Playing the role of Norman Angell in the immediate post-Cold War period was an American political scientist, Francis Fukuyama. His 1989 article, The End of History, which was later expanded into a book, told people what millions upon millions of them wanted to believe: namely that humankind was standing on the threshold of a new epoch. One in which democracy (as defined by the West) would become the religion of almost everyone, power politics abolished, and war, if not completely disappear, at any rate confined to unimportant, relatively backward but forward-looking, regions and countries. Providing strong support for Fukuyama was another American academic, the psychologist Steven Pinker. The list of contents of his most important book, The Better Angels of our Nature: Why Violence Has Declined (2011) say it all.  I quote. “The Pacification Process.” “The Civilizing Process.” “The Humanitarian Revolution.” “The Long Peace,” “The New Peace.” “The Rights Revolutions.” “Better Angels.” And, most pretentious of all, “On Angels’ Wings.”

It reads like paradise, doesn’t it? Not just political and social change, but the kind of moral improvement we poor humans have always been looking for but always failed to achieve. The kind the Biblical prophets spoke about. The kind Mahatma Gandhi had in mind before he was assassinated. Alas, it was not to be. Not in much of Asia and Africa, where what we got was an exploding population that can hardly be fed, let alone provided with a decent standard of living where everyone has access to clean water. Not, in North America, greater freedom but a repressive social regime known as political correctness that, in so far as the repression comes from below rather than above, is without precedent in history.
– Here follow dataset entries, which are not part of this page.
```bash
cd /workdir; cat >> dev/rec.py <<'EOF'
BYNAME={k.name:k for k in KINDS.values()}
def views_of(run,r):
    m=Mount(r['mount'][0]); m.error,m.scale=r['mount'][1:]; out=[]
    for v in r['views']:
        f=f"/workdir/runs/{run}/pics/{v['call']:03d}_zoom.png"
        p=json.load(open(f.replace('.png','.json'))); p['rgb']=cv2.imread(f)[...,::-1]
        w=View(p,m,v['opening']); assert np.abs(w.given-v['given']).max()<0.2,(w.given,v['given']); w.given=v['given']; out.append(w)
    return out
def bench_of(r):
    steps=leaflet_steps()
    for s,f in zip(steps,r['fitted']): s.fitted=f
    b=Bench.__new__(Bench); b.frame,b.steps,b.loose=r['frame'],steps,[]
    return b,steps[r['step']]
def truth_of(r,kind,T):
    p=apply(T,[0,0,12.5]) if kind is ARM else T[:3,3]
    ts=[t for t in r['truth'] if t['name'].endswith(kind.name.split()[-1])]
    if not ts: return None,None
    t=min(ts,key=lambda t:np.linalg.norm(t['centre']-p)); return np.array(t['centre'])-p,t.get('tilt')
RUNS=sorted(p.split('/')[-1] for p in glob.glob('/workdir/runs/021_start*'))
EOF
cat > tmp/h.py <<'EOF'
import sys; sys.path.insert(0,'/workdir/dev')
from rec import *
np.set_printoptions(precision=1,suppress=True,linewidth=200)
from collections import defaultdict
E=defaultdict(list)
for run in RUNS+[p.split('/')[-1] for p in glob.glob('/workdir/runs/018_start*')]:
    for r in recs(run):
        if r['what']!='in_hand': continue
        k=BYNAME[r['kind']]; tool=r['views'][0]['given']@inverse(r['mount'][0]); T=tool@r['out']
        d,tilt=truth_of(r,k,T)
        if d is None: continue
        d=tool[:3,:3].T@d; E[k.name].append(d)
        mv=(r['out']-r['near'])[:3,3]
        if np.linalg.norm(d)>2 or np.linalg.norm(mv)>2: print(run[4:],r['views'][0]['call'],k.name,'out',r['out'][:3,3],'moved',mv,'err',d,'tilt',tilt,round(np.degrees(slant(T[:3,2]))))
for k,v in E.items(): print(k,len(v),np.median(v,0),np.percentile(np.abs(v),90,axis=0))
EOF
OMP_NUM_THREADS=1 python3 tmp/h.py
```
Not in the EU, where massive immigration is even now leading to an almost equally massive movement away from neighborly love towards the xenophobia of the “extremist” political right; and that, even as once lovely city centers are being converted into hotbeds of violence and crime. Not well behaved electorates casting their votes for such things as a better education for their children but, especially in Russia and several other former Soviet republics, an entire series of new bloodthirsty dictatorships taking the place of the old. Not peace among nations, but new wars—in the former Yugoslavia, in Afghanistan, in Iraq, in Zaire, in the Sudan, in the Middle East, to mention but a few—also taking the place of the old.

So many deflated hopes. So many broken lives.